Kingsley became a prolific novelist and was also a professor of history and a social reformer; both are reflected in his writings. His best-known work is ‘The Water Babies’ but this statue was built here because of the popularity of another of his books, ‘Westward Ho!’ It tells of the adventures of a young man from Bideford who follows the sixteenth-century explorer Sir Francis Drake to sea. It is a tale of adventure about the ‘Spanish Main’, South America and ‘The Inquisition’.
Kingsley dedicated the book to James Brooke, the first White Rajah of Sarawak (part of present-day Malaysia) and George Selwyn, the first Anglican Bishop of New Zealand.
In the first sentence of ‘Westward Ho!’ Kingsley describes Bideford as “the little white town, which slopes upwards from its broad tide-river paved with yellow sands, and many-arched old bridge”.

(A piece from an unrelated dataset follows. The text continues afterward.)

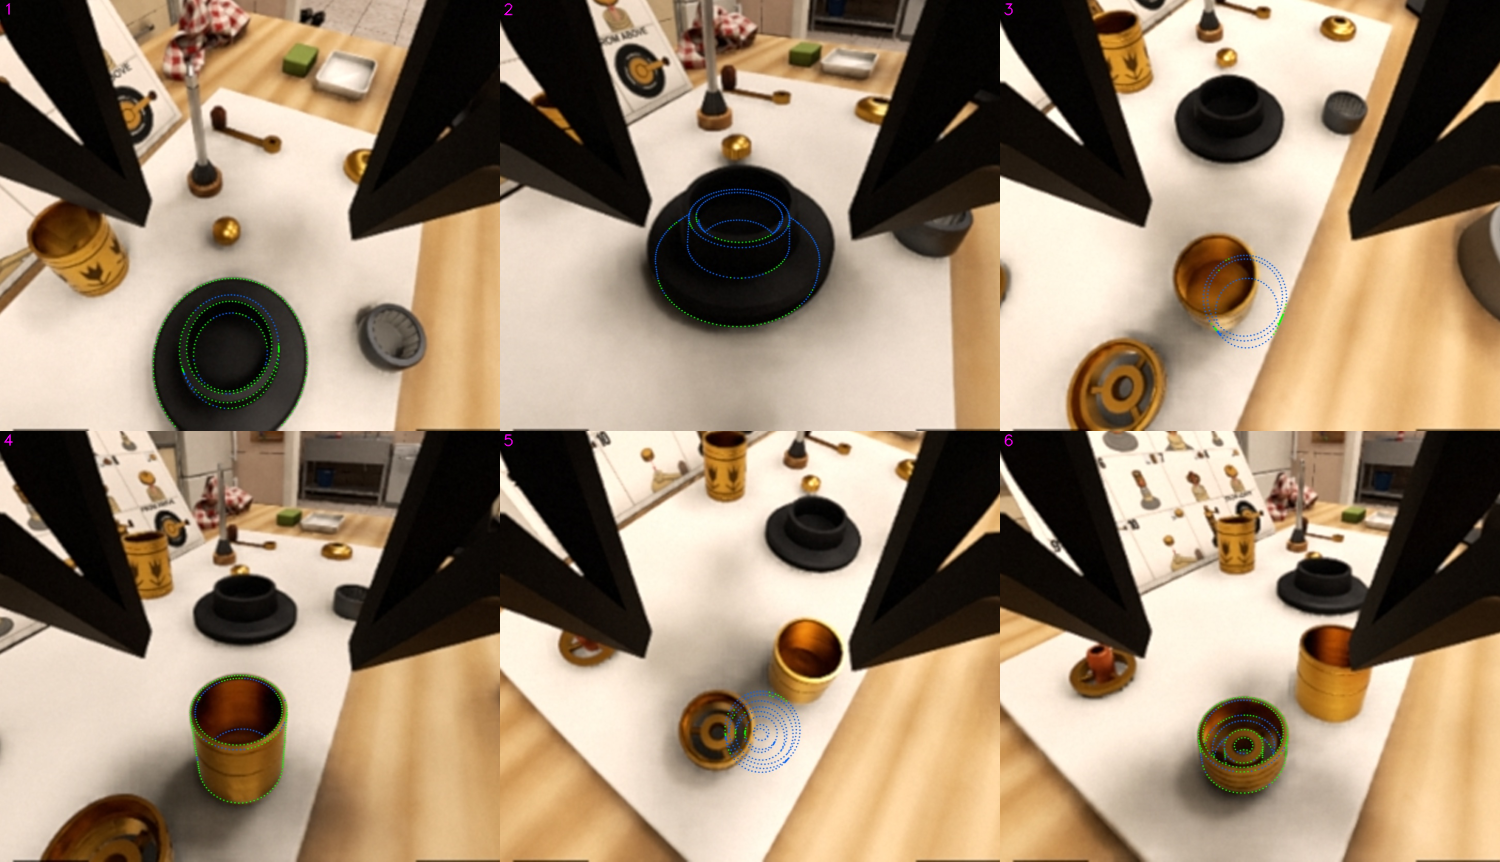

The book was very popular and large numbers of tourists came to visit where it was set. In 1863 a company was formed by local entrepreneurs with the express purpose of creating a seaside resort in the area described in Kingsley’s book. And what better name than the title of the book itself? Thus the nearby resort of Westward Ho! was born. It is the only town in Britain to have an exclamation mark in its name. It shares this distinction with Saint- Louis-du-Ha! Ha! in Quebec, which has two!
Go across the car park access road to the riverside. Turn right and walk along The Quay with the water on your left. Stop half way along The Quay at the Lundy Ferry building.
2 Stone arches
This is the River Torridge. It rises in northwest Devon on the Woolley Moors then flows in a long loop through Devon farming countryside.
Here at Bideford it is just a few miles from its confluence with the River Taw, which flows through Barnstaple. The wide Taw-Torridge estuary then opens out into the Bristol Channel.
As the river is nearing the sea at this point, it is quite wide. But humans have long since needed to cross it.
There was once a ford here, a shallow point that could be crossed on foot or horseback. This ford gave the town its name: Bideford derives from By-the-Ford. To save wet feet, there has been a bridge here for many centuries. The attractive Long Bridge that you can see just upstream has spanned the river for over 700 years.
The stone bridge is 190 metres long and has 24 arches. Look carefully and you will see that the arches are different widths.
It was constructed in the fifteenth century by encasing an older wooden bridge in stone and the arches probably reflect the widths of the original timber spans.
Look the opposite way, downstream, and you can see the new Bideford Bridge built in 1989 to carry the bypass road. It is considerably higher than the old bridge and crosses the Torridge in just eight spans.
Bideford was in an ideal position to develop as a trading port. This sheltered stretch of river is just three miles from the Bristol Channel. This straight section of riverbank was the main quay. Originally, boats would have grounded on the sloping bed of the river but this was tide-dependent and limited what and when goods could be loaded and unloaded.
To solve the problem this quay was built in 1663. Over the years it has been raised, widened and lengthened.
Ships arrive and depart on the high tide. Because the Bristol Channel has the second highest tidal range in the world Bideford can take vessels with up to five metres draught on spring tides.
Goods from around the world have been transported here to Bideford Quay. One of the town’s early trades was importing wool from Spain and Ireland; later there was a significant fishing and tobacco trade that we will find out about later. In addition, pottery was sent to Ireland and the United States, oak bark sent to tanneries in Ireland and Scotland, and timber imported from Canada for shipbuilding.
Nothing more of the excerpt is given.